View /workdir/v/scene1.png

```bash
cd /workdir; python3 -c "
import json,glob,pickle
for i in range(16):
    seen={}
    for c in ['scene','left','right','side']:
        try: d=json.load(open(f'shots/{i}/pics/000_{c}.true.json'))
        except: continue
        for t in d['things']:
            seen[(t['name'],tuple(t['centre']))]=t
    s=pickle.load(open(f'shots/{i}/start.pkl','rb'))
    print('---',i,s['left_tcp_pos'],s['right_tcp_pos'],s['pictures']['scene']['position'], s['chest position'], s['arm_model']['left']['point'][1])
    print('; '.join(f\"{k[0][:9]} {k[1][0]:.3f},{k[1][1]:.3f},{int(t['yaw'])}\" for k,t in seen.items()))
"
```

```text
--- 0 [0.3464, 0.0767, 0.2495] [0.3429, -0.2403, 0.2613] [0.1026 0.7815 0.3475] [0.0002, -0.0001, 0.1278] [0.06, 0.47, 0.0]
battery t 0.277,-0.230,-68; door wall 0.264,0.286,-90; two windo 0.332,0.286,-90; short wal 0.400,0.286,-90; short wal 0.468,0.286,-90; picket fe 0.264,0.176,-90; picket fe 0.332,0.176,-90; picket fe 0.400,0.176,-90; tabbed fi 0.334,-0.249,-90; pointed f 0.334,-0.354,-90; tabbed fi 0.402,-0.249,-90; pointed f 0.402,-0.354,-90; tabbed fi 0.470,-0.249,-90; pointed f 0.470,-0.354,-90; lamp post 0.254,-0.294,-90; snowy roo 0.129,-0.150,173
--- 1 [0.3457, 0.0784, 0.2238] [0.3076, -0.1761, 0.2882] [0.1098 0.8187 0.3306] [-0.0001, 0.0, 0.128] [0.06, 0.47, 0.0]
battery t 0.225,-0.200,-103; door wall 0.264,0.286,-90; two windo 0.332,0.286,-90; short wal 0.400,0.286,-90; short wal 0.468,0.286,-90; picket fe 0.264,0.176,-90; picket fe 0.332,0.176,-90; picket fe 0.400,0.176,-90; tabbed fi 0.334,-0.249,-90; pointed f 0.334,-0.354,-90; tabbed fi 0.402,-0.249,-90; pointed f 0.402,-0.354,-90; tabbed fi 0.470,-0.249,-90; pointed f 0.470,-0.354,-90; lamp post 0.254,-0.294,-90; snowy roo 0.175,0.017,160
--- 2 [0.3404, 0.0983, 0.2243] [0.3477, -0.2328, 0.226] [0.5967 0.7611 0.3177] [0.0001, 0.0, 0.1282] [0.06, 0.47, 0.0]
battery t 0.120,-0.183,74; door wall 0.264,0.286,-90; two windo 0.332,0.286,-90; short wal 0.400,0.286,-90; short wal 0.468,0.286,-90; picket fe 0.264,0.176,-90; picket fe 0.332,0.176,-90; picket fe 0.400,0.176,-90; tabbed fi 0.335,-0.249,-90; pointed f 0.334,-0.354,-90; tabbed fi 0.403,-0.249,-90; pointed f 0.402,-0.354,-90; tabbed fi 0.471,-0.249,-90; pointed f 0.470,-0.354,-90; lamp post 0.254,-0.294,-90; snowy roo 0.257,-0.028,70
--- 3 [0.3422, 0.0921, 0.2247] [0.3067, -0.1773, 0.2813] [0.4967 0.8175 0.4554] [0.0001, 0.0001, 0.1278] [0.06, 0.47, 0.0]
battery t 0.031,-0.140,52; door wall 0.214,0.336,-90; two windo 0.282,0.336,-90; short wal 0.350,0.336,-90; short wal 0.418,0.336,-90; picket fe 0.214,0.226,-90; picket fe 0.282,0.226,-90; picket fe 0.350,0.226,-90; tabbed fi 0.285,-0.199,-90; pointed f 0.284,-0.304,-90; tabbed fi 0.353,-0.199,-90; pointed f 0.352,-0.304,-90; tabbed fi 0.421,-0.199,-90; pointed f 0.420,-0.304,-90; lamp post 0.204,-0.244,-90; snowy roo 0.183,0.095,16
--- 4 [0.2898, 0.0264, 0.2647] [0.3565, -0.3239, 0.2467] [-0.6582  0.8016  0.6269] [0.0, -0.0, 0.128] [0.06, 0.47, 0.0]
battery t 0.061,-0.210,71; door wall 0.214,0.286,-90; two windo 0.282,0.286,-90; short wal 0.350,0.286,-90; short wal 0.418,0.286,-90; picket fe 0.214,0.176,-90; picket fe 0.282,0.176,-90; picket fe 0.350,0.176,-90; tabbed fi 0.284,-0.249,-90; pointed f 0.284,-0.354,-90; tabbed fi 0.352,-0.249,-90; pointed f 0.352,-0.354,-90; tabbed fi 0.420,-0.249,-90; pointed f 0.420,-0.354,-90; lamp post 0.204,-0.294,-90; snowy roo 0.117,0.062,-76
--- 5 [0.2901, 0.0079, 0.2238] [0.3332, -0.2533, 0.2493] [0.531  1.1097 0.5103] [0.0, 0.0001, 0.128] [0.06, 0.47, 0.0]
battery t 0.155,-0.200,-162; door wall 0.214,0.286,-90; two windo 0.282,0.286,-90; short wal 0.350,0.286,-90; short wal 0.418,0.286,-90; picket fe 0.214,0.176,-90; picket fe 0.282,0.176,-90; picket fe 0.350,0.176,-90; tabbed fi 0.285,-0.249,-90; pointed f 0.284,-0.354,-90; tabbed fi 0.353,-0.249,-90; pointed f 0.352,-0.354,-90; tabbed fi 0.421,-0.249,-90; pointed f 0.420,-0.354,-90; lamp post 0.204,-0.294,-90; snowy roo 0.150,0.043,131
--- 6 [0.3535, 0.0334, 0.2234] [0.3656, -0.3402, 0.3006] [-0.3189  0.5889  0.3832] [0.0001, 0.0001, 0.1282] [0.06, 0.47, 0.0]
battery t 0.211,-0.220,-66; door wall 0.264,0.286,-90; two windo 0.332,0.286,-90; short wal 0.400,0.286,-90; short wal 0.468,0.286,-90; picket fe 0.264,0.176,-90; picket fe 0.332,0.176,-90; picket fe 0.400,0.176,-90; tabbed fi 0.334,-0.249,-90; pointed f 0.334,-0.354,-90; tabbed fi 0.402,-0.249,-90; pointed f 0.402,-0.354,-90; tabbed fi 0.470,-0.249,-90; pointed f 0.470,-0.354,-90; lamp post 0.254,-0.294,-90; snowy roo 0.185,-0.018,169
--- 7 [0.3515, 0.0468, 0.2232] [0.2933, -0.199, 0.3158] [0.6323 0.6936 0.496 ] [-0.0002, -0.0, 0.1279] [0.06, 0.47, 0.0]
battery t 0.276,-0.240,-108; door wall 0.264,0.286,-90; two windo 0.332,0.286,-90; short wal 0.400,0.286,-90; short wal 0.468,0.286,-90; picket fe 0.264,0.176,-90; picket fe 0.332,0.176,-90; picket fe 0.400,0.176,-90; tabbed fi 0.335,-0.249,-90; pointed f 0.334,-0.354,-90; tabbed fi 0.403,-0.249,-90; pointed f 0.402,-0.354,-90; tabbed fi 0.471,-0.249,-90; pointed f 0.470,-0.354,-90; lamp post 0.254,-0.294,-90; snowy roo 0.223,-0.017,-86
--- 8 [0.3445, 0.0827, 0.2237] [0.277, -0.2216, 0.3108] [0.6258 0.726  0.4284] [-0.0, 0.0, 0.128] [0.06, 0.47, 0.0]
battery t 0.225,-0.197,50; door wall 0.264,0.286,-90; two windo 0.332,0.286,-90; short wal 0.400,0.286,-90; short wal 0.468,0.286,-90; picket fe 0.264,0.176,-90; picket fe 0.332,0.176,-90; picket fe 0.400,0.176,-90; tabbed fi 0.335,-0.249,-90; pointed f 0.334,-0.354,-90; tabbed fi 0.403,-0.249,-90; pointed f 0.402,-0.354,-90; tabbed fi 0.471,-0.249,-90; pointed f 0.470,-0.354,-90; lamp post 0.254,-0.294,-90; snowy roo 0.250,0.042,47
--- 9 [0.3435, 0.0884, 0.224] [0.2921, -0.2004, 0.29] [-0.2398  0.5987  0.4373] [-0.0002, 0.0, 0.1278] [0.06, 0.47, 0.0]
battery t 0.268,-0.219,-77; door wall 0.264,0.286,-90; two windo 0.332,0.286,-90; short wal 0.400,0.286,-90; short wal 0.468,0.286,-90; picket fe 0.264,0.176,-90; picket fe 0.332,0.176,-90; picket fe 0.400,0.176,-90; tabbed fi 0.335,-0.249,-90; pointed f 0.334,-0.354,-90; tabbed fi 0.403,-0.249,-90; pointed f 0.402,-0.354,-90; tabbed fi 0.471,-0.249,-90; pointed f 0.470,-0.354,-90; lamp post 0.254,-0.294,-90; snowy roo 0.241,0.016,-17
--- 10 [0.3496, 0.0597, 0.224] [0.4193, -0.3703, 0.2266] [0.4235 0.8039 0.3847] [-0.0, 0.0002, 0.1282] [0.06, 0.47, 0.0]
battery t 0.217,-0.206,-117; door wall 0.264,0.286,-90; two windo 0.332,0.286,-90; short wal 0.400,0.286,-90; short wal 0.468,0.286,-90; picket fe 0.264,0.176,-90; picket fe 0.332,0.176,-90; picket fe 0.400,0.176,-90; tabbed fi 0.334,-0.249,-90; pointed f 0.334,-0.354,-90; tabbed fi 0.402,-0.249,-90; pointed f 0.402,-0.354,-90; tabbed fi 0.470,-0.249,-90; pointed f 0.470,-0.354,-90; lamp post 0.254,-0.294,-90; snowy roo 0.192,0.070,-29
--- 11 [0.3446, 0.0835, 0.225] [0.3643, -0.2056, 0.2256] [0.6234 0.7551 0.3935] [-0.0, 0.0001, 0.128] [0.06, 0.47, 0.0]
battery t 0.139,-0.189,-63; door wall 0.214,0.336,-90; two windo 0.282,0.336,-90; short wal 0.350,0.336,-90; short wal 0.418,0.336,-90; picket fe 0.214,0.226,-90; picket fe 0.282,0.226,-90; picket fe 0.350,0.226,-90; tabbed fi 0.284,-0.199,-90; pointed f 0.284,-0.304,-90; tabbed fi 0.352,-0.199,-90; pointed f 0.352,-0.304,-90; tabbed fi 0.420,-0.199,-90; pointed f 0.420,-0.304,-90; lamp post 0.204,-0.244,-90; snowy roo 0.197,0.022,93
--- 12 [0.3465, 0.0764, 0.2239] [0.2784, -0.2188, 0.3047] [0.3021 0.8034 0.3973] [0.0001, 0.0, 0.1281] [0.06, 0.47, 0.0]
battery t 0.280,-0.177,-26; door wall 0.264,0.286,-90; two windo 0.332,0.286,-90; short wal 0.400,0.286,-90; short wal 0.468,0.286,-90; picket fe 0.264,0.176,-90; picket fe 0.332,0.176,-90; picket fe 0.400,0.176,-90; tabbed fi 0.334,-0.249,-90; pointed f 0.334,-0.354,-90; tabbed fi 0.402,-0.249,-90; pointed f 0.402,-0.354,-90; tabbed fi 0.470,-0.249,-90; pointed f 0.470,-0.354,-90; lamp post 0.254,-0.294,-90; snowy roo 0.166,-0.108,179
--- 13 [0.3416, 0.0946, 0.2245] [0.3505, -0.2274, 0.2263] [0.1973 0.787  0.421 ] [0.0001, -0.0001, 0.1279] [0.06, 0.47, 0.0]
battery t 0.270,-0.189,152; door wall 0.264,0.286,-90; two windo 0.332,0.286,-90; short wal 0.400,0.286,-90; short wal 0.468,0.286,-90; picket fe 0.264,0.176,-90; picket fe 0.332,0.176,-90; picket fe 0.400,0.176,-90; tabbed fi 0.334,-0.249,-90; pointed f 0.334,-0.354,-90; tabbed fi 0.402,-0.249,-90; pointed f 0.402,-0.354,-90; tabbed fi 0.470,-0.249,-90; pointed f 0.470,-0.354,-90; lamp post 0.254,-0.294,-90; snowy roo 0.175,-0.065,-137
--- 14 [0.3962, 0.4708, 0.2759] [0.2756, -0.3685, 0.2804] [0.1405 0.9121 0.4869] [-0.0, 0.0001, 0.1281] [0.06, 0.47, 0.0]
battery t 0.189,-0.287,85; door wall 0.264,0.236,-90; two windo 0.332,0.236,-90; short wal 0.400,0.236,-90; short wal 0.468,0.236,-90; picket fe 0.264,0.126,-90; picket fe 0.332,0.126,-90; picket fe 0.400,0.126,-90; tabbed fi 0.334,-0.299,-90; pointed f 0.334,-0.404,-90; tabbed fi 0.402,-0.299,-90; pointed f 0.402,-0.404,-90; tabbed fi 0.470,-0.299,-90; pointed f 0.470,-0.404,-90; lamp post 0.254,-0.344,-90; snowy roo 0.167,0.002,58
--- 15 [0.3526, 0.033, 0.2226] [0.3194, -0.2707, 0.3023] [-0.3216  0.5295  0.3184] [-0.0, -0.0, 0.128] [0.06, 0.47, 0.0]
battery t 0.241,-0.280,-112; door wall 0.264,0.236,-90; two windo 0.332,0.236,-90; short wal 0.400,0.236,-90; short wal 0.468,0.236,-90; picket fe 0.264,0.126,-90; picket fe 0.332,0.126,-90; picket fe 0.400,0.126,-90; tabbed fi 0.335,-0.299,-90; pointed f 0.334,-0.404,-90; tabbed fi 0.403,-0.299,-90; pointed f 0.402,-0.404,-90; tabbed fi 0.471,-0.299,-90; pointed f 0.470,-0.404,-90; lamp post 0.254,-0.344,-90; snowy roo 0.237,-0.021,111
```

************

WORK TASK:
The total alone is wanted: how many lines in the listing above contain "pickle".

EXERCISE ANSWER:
2